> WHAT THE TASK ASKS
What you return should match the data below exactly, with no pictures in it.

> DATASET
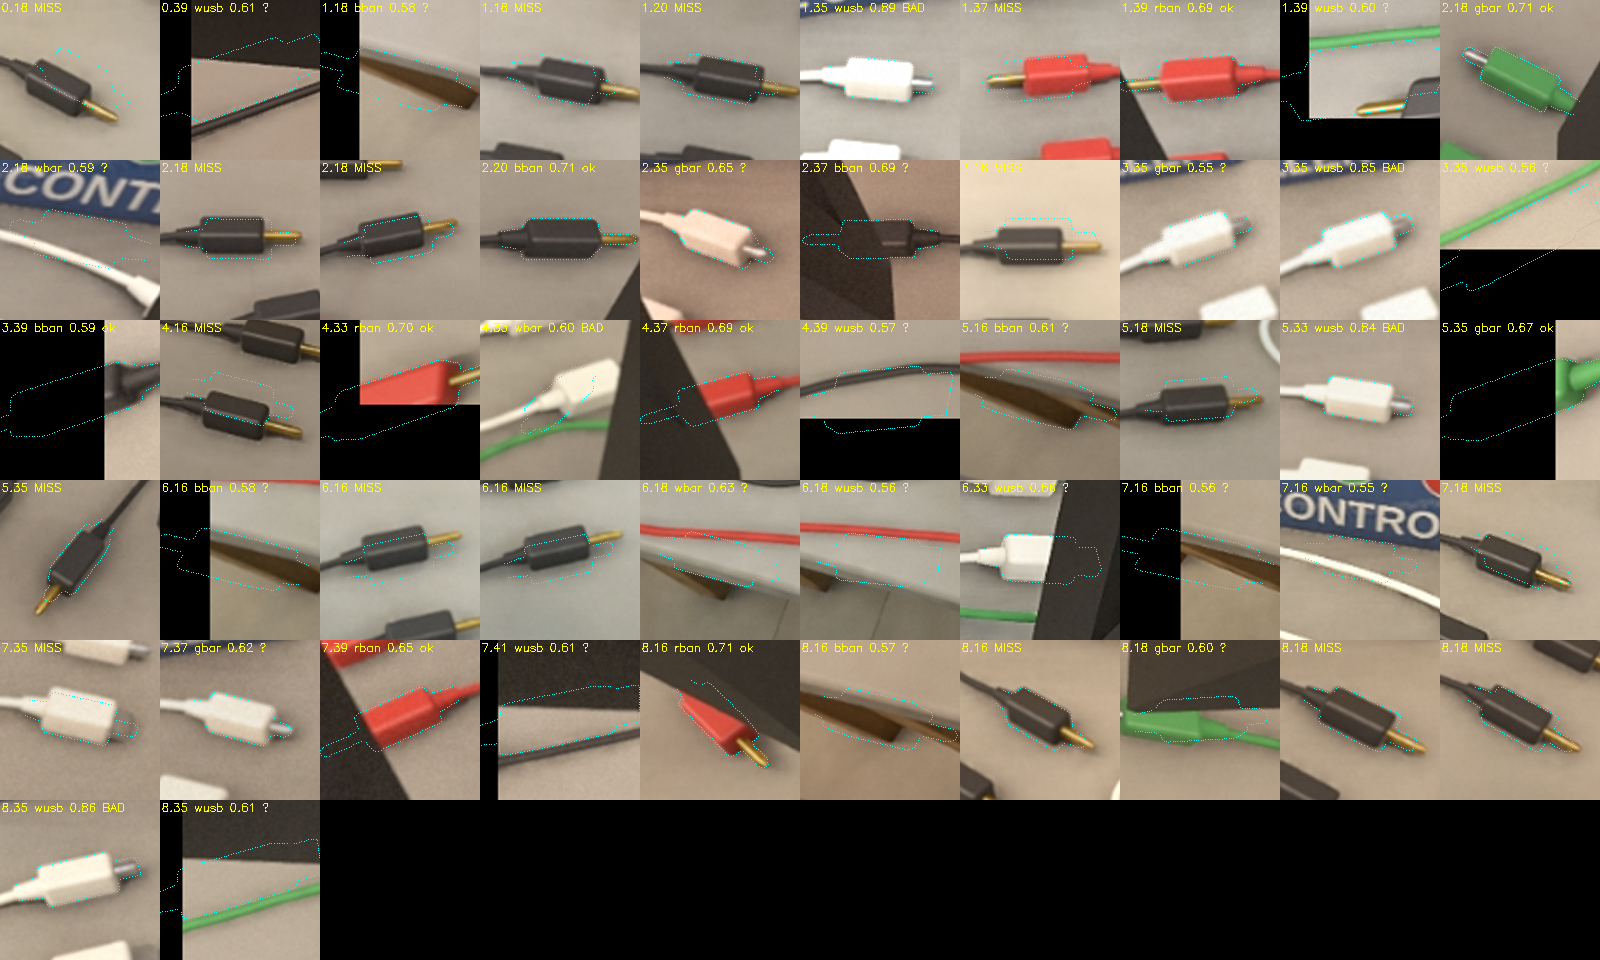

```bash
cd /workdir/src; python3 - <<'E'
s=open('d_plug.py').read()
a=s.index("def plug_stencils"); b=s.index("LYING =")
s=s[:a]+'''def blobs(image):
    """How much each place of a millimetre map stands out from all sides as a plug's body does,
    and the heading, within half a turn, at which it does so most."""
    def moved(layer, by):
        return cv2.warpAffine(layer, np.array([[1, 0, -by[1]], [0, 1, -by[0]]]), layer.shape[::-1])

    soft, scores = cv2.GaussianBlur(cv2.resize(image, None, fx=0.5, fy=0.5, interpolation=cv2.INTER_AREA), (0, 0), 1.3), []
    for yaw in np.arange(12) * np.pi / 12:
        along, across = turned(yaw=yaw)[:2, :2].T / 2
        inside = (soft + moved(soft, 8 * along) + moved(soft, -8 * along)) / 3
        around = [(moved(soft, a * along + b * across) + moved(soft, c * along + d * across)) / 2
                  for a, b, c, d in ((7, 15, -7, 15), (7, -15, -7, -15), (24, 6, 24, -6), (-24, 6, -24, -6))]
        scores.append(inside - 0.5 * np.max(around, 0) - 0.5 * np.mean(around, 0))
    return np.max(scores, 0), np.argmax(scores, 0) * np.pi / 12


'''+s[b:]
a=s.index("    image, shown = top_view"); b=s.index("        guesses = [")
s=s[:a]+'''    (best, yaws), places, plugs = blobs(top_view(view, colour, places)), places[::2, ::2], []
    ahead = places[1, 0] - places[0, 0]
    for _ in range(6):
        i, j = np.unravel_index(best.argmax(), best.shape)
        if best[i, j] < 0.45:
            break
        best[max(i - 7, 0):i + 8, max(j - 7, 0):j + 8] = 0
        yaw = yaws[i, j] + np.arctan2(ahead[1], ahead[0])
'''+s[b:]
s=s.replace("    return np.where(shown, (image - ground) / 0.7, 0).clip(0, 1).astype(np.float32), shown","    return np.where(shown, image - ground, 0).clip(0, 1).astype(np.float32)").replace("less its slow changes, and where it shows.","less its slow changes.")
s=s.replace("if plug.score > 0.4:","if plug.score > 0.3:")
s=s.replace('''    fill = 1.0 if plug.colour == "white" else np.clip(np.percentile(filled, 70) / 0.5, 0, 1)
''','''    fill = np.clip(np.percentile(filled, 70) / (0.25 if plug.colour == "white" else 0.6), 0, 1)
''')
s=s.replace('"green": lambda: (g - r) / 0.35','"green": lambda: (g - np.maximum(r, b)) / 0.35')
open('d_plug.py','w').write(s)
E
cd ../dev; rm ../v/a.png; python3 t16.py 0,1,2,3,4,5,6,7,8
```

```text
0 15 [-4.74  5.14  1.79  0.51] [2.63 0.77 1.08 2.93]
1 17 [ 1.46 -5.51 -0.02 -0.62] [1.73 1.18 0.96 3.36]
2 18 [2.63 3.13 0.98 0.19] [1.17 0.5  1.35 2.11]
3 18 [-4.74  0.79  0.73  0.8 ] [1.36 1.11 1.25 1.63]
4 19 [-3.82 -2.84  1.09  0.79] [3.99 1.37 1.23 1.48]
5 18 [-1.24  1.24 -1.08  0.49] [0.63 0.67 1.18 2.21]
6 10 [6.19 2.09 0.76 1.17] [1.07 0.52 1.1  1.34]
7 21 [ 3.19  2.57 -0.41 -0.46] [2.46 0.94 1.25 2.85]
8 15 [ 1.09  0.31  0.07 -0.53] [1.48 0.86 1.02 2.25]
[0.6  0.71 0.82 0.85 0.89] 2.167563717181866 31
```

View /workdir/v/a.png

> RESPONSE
```bash
cd /workdir/src; python3 - <<'E'
s=open('d_plug.py').read()
a=s.index("def plug_stencils"); b=s.index("LYING =")
s=s[:a]+'''def blobs(image):
    """How much each place of a millimetre map stands out from all sides as a plug's body does,
    and the heading, within half a turn, at which it does so most."""
    def moved(layer, by):
        return cv2.warpAffine(layer, np.array([[1, 0, -by[1]], [0, 1, -by[0]]]), layer.shape[::-1])

    soft, scores = cv2.GaussianBlur(cv2.resize(image, None, fx=0.5, fy=0.5, interpolation=cv2.INTER_AREA), (0, 0), 1.3), []
    for yaw in np.arange(12) * np.pi / 12:
        along, across = turned(yaw=yaw)[:2, :2].T / 2
        inside = (soft + moved(soft, 8 * along) + moved(soft, -8 * along)) / 3
        around = [(moved(soft, a * along + b * across) + moved(soft, c * along + d * across)) / 2
                  for a, b, c, d in ((7, 15, -7, 15), (7, -15, -7, -15), (24, 6, 24, -6), (-24, 6, -24, -6))]
        scores.append(inside - 0.5 * np.max(around, 0) - 0.5 * np.mean(around, 0))
    return np.max(scores, 0), np.argmax(scores, 0) * np.pi / 12


'''+s[b:]
a=s.index("    image, shown = top_view"); b=s.index("        guesses = [")
s=s[:a]+'''    (best, yaws), places, plugs = blobs(top_view(view, colour, places)), places[::2, ::2], []
    ahead = places[1, 0] - places[0, 0]
    for _ in range(6):
        i, j = np.unravel_index(best.argmax(), best.shape)
        if best[i, j] < 0.45:
            break
        best[max(i - 7, 0):i + 8, max(j - 7, 0):j + 8] = 0
        yaw = yaws[i, j] + np.arctan2(ahead[1], ahead[0])
'''+s[b:]
s=s.replace("    return np.where(shown, (image - ground) / 0.7, 0).clip(0, 1).astype(np.float32), shown","    return np.where(shown, image - ground, 0).clip(0, 1).astype(np.float32)").replace("less its slow changes, and where it shows.","less its slow changes.")
s=s.replace("if plug.score > 0.4:","if plug.score > 0.3:")
s=s.replace('''    fill = 1.0 if plug.colour == "white" else np.clip(np.percentile(filled, 70) / 0.5, 0, 1)
''','''    fill = np.clip(np.percentile(filled, 70) / (0.25 if plug.colour == "white" else 0.6), 0, 1)
''')
s=s.replace('"green": lambda: (g - r) / 0.35','"green": lambda: (g - np.maximum(r, b)) / 0.35')
open('d_plug.py','w').write(s)
E
cd ../dev; rm ../v/a.png; python3 t16.py 0,1,2,3,4,5,6,7,8
```

```text
0 15 [-4.74  5.14  1.79  0.51] [2.63 0.77 1.08 2.93]
1 17 [ 1.46 -5.51 -0.02 -0.62] [1.73 1.18 0.96 3.36]
2 18 [2.63 3.13 0.98 0.19] [1.17 0.5  1.35 2.11]
3 18 [-4.74  0.79  0.73  0.8 ] [1.36 1.11 1.25 1.63]
4 19 [-3.82 -2.84  1.09  0.79] [3.99 1.37 1.23 1.48]
5 18 [-1.24  1.24 -1.08  0.49] [0.63 0.67 1.18 2.21]
6 10 [6.19 2.09 0.76 1.17] [1.07 0.52 1.1  1.34]
7 21 [ 3.19  2.57 -0.41 -0.46] [2.46 0.94 1.25 2.85]
8 15 [ 1.09  0.31  0.07 -0.53] [1.48 0.86 1.02 2.25]
[0.6  0.71 0.82 0.85 0.89] 2.167563717181866 31
```

View /workdir/v/a.png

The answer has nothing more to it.